なぜ『チームの生産性をあげる。』が選ばれた?

――「瞬間ゼミ」の第1弾として選ばれたのがダイヤモンド社の書籍2冊。そのうちの1冊が『チームの生産性をあげる。』でした。編集ご担当の市川さん、『チームの生産性をあげる。』はどのような書籍なんですか?

人気ビジネス書の「映像化」が実現した背景市川有人(ダイヤモンド社 書籍編集局第一編集部 編集長) 大学卒業後、文学・人文系出版社、ビジネス系出版社を経て現職。ビジネススキルからマネジメント、組織論、経営戦略、経済学、宇宙開発、人工知能、食事術、子育て、結婚論、田舎暮らしまで幅広いジャンルを担当。最新の担当書に『ニュータイプの時代』(山口周・著)など。

市川有人(以下、市川) 著者は沢渡あまねさん。「業務改善士」として活躍している方です。面白い肩書きですよね?(笑)
本のポイントは3つあります。

1つ目は、「瞬間ゼミ」でも取り上げられている「プロセス改善」。ふつう「業務改善」といえば、いかに仕事を効率化・高速化するかというテクニックに重きを置きがちなんですけど、この本では、業務改善の本質的な部分は「プロセス」にあり、それをどう変えていけばいいかを考えています。

2つ目は、本のタイトルにもある「チームの生産性」。この本は新人プレイングマネジャーが想定読者です。

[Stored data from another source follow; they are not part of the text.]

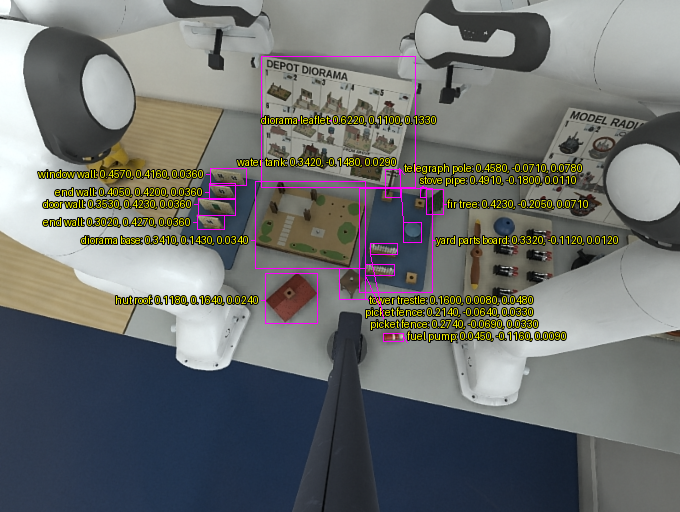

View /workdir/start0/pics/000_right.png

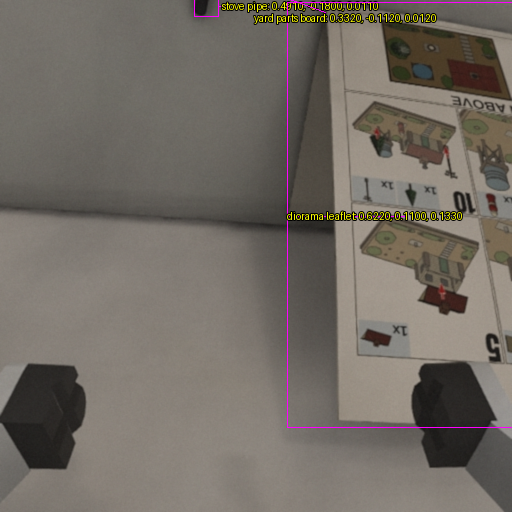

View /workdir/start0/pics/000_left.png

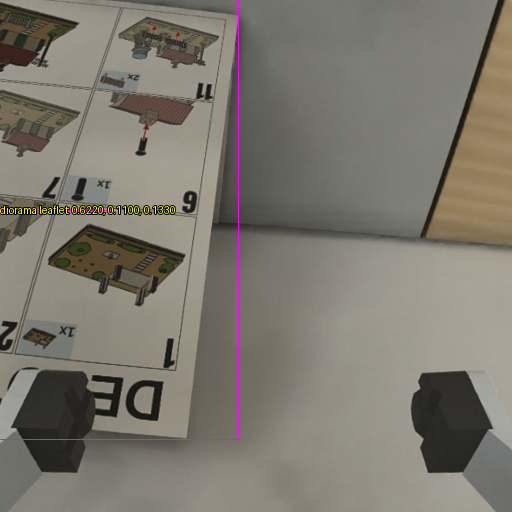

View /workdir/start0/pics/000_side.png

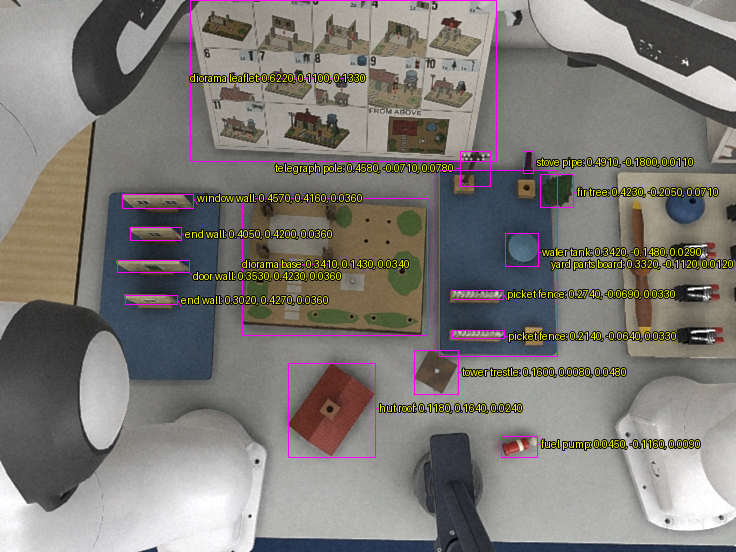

自分の仕事だけでも手一杯な中で、チームの業績をどうあげていけばいいのか。「チームの仕事」を「自分の仕事」の延長線上でとらえるがためにうまくいかないプレイングマネジャーが多いので、この本では「ちょっと違う視点」をご紹介し、チームの業績をあげるためにはどうすればいいかを解説しています。

3つ目は、生産性をあげるための改善策を「8つのステップ」に分解したこと。くどくどと解説するのではなく「8つのステップ、68個の具体策」にすべて分解して、読者が再現しやすいようにまとめました。

……ただ、この本が刊行されたのは2017年7月。2年前の本なんですよね。なぜ新刊ではなく、『チームの生産性をあげる。』を取り上げていただけたのでしょう?

人気ビジネス書の「映像化」が実現した背景大澤創太(チョコレイト プランナー) 1996年生まれ。慶應義塾大学卒。サイバーエージェントのSNSアプリ「755」のリニューアルや、メイク動画アプリを開発するFirstMake Inc.の立ち上げを経て、2018年よりフリーで音楽のプロモーション・オリジナルコンテンツ制作を開始。「喫煙女子」「ブラライナー」「ズレて、重なる物語。」など、手がけた企画はどれもSNSで大きな話題を呼ぶ。Yahoo! JAPAN Hack U 2016 優秀賞。社会的文脈の強いテーマや現代的な哲学・思考を、時代に即したコンセプトに落とし込んでいくプランニングを得意とする。「瞬間ゼミ」では『チームの生産性をあげる。』の動画企画・ディレクションを担当。

大澤創太(以下、大澤) 今のビジネス環境を大きく変えようとしている「働き方改革」というテーマの中で、ビジネスパーソンの問題意識に刺さり、かつ動画に落とし込みやすい本はないかと探しました。そして見つけたのが『チームの生産性をあげる。』です。「『時短』じゃなくて『プロセス改善』だ」というメッセージも強く、動画映えすると感じました。

冨永 初めに「ビジネスパーソンが興味を持っているテーマ」を洗い出して、その中から「動画としてシャープに届きそうな本は何か」という視点で探したんです。新刊にこだわらず、書店の棚からありとあらゆる本を探して、今回のラインナップをつくりました。

松井 「瞬間ゼミ」の題材にする本の選び方は、私も勉強になりました。実は今回、弊社からも「この本を題材にしてはどうですか?」といくつかの本を提案したんですよね。それがことごとくボツで(笑)。「動画に落とし込みやすい素材」っていう視点は、わたしたちの視点とはまったくの別物なんだな、とつくづく思いました。

動画はテキスト以上に「見る人の感情に訴えかける」ことが得意なメディアです。視点が異なるからこそ、見る人の感情を盛り上げて書籍のエッセンスを伝えることができ、新しい読者に出会えるきっかけになりえる。そしてその動画で完結する人もいれば、より詳しく内容を知りたいと思った人が本を手に取ってくれるかもしれない。「新しい読者との出会い」というのは、どの出版社にとっても関心のあるテーマだと思います。